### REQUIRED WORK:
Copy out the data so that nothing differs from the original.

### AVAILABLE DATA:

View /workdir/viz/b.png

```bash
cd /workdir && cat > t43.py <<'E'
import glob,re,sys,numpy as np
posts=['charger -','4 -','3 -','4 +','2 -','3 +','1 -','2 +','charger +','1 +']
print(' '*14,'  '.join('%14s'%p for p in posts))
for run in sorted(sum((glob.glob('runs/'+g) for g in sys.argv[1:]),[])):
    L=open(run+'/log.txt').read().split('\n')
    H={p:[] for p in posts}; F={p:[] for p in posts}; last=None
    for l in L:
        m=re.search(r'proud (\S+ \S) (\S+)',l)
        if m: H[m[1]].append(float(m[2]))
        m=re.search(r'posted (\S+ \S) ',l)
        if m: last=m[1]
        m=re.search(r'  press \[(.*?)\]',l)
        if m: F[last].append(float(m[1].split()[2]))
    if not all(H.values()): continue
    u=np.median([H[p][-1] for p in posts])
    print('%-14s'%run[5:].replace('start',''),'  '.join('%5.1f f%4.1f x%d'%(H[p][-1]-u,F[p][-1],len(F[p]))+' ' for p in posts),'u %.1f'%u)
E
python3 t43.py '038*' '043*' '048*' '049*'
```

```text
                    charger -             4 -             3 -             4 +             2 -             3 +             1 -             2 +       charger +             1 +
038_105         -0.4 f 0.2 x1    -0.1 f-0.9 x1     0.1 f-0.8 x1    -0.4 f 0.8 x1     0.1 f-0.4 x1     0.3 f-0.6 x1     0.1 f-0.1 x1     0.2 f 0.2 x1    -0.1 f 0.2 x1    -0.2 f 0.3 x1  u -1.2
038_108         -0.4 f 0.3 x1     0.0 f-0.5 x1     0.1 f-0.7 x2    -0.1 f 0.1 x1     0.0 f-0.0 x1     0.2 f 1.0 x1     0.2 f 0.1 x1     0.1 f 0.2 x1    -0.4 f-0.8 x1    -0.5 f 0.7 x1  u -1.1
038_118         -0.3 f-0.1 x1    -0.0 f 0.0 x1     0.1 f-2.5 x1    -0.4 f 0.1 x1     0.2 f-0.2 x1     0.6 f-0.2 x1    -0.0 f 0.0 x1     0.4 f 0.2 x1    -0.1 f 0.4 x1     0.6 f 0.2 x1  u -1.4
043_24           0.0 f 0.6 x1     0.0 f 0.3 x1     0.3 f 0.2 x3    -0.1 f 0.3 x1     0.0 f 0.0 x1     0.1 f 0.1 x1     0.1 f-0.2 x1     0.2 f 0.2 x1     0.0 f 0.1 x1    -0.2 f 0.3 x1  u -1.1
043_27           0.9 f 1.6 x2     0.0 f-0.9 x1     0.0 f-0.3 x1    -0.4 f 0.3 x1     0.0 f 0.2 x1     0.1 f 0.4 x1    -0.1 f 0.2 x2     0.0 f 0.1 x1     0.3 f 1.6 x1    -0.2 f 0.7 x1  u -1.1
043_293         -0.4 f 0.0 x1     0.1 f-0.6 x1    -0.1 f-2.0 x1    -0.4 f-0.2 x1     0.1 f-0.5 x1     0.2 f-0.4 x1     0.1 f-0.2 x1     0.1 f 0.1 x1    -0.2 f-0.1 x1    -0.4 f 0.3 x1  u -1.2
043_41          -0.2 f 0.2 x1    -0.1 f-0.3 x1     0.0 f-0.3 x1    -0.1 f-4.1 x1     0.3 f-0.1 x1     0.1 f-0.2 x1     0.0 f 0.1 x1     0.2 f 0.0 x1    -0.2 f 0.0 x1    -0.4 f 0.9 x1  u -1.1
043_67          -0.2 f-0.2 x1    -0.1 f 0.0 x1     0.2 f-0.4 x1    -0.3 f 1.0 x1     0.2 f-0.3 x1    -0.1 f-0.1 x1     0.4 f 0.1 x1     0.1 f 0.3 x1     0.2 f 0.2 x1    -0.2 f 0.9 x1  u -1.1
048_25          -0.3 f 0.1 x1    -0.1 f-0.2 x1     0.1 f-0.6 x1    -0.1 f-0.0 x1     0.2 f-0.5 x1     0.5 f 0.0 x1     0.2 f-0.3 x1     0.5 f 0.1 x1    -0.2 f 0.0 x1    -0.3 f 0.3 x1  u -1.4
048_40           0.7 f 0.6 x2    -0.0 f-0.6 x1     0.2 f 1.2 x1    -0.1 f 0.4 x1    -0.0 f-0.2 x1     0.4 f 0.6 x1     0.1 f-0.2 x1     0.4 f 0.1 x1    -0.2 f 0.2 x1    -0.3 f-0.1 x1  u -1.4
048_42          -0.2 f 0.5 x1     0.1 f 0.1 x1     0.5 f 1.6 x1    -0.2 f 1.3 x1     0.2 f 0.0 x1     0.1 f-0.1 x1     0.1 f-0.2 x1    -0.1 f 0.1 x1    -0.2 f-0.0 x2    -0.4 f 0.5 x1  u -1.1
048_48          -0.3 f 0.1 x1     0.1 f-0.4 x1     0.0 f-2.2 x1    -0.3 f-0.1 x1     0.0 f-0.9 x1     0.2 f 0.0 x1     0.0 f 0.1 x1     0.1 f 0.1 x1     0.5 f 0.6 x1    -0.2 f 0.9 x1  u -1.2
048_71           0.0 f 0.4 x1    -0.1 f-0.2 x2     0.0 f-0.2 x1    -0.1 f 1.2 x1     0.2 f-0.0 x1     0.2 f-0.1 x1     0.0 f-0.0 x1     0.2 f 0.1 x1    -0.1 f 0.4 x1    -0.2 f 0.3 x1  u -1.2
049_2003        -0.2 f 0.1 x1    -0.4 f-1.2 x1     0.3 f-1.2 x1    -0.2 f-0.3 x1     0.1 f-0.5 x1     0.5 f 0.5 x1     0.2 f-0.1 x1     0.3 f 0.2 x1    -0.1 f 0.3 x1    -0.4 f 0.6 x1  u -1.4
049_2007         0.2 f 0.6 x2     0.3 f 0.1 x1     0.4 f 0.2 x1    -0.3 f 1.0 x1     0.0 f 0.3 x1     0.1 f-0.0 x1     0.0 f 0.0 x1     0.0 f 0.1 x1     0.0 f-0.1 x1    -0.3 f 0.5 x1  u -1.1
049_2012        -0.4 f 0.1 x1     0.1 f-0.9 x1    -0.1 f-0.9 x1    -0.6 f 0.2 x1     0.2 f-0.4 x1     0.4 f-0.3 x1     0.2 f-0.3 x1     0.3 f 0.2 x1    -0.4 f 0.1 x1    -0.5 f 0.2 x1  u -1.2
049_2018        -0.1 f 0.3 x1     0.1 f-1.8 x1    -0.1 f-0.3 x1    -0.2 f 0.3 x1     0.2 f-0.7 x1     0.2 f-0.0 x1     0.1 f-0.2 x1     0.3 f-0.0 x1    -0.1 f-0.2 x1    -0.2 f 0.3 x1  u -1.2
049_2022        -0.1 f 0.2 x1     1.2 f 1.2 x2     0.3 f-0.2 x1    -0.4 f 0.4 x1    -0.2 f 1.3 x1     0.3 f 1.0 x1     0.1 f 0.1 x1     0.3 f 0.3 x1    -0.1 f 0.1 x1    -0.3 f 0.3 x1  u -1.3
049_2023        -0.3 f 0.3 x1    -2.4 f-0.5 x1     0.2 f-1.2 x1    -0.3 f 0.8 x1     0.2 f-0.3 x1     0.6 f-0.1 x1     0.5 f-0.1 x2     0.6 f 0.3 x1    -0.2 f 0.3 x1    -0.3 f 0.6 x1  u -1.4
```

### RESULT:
View /workdir/viz/b.png

```bash
cd /workdir && cat > t43.py <<'E'
import glob,re,sys,numpy as np
posts=['charger -','4 -','3 -','4 +','2 -','3 +','1 -','2 +','charger +','1 +']
print(' '*14,'  '.join('%14s'%p for p in posts))
for run in sorted(sum((glob.glob('runs/'+g) for g in sys.argv[1:]),[])):
    L=open(run+'/log.txt').read().split('\n')
    H={p:[] for p in posts}; F={p:[] for p in posts}; last=None
    for l in L:
        m=re.search(r'proud (\S+ \S) (\S+)',l)
        if m: H[m[1]].append(float(m[2]))
        m=re.search(r'posted (\S+ \S) ',l)
        if m: last=m[1]
        m=re.search(r'  press \[(.*?)\]',l)
        if m: F[last].append(float(m[1].split()[2]))
    if not all(H.values()): continue
    u=np.median([H[p][-1] for p in posts])
    print('%-14s'%run[5:].replace('start',''),'  '.join('%5.1f f%4.1f x%d'%(H[p][-1]-u,F[p][-1],len(F[p]))+' ' for p in posts),'u %.1f'%u)
E
python3 t43.py '038*' '043*' '048*' '049*'
```

```text
                    charger -             4 -             3 -             4 +             2 -             3 +             1 -             2 +       charger +             1 +
038_105         -0.4 f 0.2 x1    -0.1 f-0.9 x1     0.1 f-0.8 x1    -0.4 f 0.8 x1     0.1 f-0.4 x1     0.3 f-0.6 x1     0.1 f-0.1 x1     0.2 f 0.2 x1    -0.1 f 0.2 x1    -0.2 f 0.3 x1  u -1.2
038_108         -0.4 f 0.3 x1     0.0 f-0.5 x1     0.1 f-0.7 x2    -0.1 f 0.1 x1     0.0 f-0.0 x1     0.2 f 1.0 x1     0.2 f 0.1 x1     0.1 f 0.2 x1    -0.4 f-0.8 x1    -0.5 f 0.7 x1  u -1.1
038_118         -0.3 f-0.1 x1    -0.0 f 0.0 x1     0.1 f-2.5 x1    -0.4 f 0.1 x1     0.2 f-0.2 x1     0.6 f-0.2 x1    -0.0 f 0.0 x1     0.4 f 0.2 x1    -0.1 f 0.4 x1     0.6 f 0.2 x1  u -1.4
043_24           0.0 f 0.6 x1     0.0 f 0.3 x1     0.3 f 0.2 x3    -0.1 f 0.3 x1     0.0 f 0.0 x1     0.1 f 0.1 x1     0.1 f-0.2 x1     0.2 f 0.2 x1     0.0 f 0.1 x1    -0.2 f 0.3 x1  u -1.1
043_27           0.9 f 1.6 x2     0.0 f-0.9 x1     0.0 f-0.3 x1    -0.4 f 0.3 x1     0.0 f 0.2 x1     0.1 f 0.4 x1    -0.1 f 0.2 x2     0.0 f 0.1 x1     0.3 f 1.6 x1    -0.2 f 0.7 x1  u -1.1
043_293         -0.4 f 0.0 x1     0.1 f-0.6 x1    -0.1 f-2.0 x1    -0.4 f-0.2 x1     0.1 f-0.5 x1     0.2 f-0.4 x1     0.1 f-0.2 x1     0.1 f 0.1 x1    -0.2 f-0.1 x1    -0.4 f 0.3 x1  u -1.2
043_41          -0.2 f 0.2 x1    -0.1 f-0.3 x1     0.0 f-0.3 x1    -0.1 f-4.1 x1     0.3 f-0.1 x1     0.1 f-0.2 x1     0.0 f 0.1 x1     0.2 f 0.0 x1    -0.2 f 0.0 x1    -0.4 f 0.9 x1  u -1.1
043_67          -0.2 f-0.2 x1    -0.1 f 0.0 x1     0.2 f-0.4 x1    -0.3 f 1.0 x1     0.2 f-0.3 x1    -0.1 f-0.1 x1     0.4 f 0.1 x1     0.1 f 0.3 x1     0.2 f 0.2 x1    -0.2 f 0.9 x1  u -1.1
048_25          -0.3 f 0.1 x1    -0.1 f-0.2 x1     0.1 f-0.6 x1    -0.1 f-0.0 x1     0.2 f-0.5 x1     0.5 f 0.0 x1     0.2 f-0.3 x1     0.5 f 0.1 x1    -0.2 f 0.0 x1    -0.3 f 0.3 x1  u -1.4
048_40           0.7 f 0.6 x2    -0.0 f-0.6 x1     0.2 f 1.2 x1    -0.1 f 0.4 x1    -0.0 f-0.2 x1     0.4 f 0.6 x1     0.1 f-0.2 x1     0.4 f 0.1 x1    -0.2 f 0.2 x1    -0.3 f-0.1 x1  u -1.4
048_42          -0.2 f 0.5 x1     0.1 f 0.1 x1     0.5 f 1.6 x1    -0.2 f 1.3 x1     0.2 f 0.0 x1     0.1 f-0.1 x1     0.1 f-0.2 x1    -0.1 f 0.1 x1    -0.2 f-0.0 x2    -0.4 f 0.5 x1  u -1.1
048_48          -0.3 f 0.1 x1     0.1 f-0.4 x1     0.0 f-2.2 x1    -0.3 f-0.1 x1     0.0 f-0.9 x1     0.2 f 0.0 x1     0.0 f 0.1 x1     0.1 f 0.1 x1     0.5 f 0.6 x1    -0.2 f 0.9 x1  u -1.2
048_71           0.0 f 0.4 x1    -0.1 f-0.2 x2     0.0 f-0.2 x1    -0.1 f 1.2 x1     0.2 f-0.0 x1     0.2 f-0.1 x1     0.0 f-0.0 x1     0.2 f 0.1 x1    -0.1 f 0.4 x1    -0.2 f 0.3 x1  u -1.2
049_2003        -0.2 f 0.1 x1    -0.4 f-1.2 x1     0.3 f-1.2 x1    -0.2 f-0.3 x1     0.1 f-0.5 x1     0.5 f 0.5 x1     0.2 f-0.1 x1     0.3 f 0.2 x1    -0.1 f 0.3 x1    -0.4 f 0.6 x1  u -1.4
049_2007         0.2 f 0.6 x2     0.3 f 0.1 x1     0.4 f 0.2 x1    -0.3 f 1.0 x1     0.0 f 0.3 x1     0.1 f-0.0 x1     0.0 f 0.0 x1     0.0 f 0.1 x1     0.0 f-0.1 x1    -0.3 f 0.5 x1  u -1.1
049_2012        -0.4 f 0.1 x1     0.1 f-0.9 x1    -0.1 f-0.9 x1    -0.6 f 0.2 x1     0.2 f-0.4 x1     0.4 f-0.3 x1     0.2 f-0.3 x1     0.3 f 0.2 x1    -0.4 f 0.1 x1    -0.5 f 0.2 x1  u -1.2
049_2018        -0.1 f 0.3 x1     0.1 f-1.8 x1    -0.1 f-0.3 x1    -0.2 f 0.3 x1     0.2 f-0.7 x1     0.2 f-0.0 x1     0.1 f-0.2 x1     0.3 f-0.0 x1    -0.1 f-0.2 x1    -0.2 f 0.3 x1  u -1.2
049_2022        -0.1 f 0.2 x1     1.2 f 1.2 x2     0.3 f-0.2 x1    -0.4 f 0.4 x1    -0.2 f 1.3 x1     0.3 f 1.0 x1     0.1 f 0.1 x1     0.3 f 0.3 x1    -0.1 f 0.1 x1    -0.3 f 0.3 x1  u -1.3
049_2023        -0.3 f 0.3 x1    -2.4 f-0.5 x1     0.2 f-1.2 x1    -0.3 f 0.8 x1     0.2 f-0.3 x1     0.6 f-0.1 x1     0.5 f-0.1 x2     0.6 f 0.3 x1    -0.2 f 0.3 x1    -0.3 f 0.6 x1  u -1.4
```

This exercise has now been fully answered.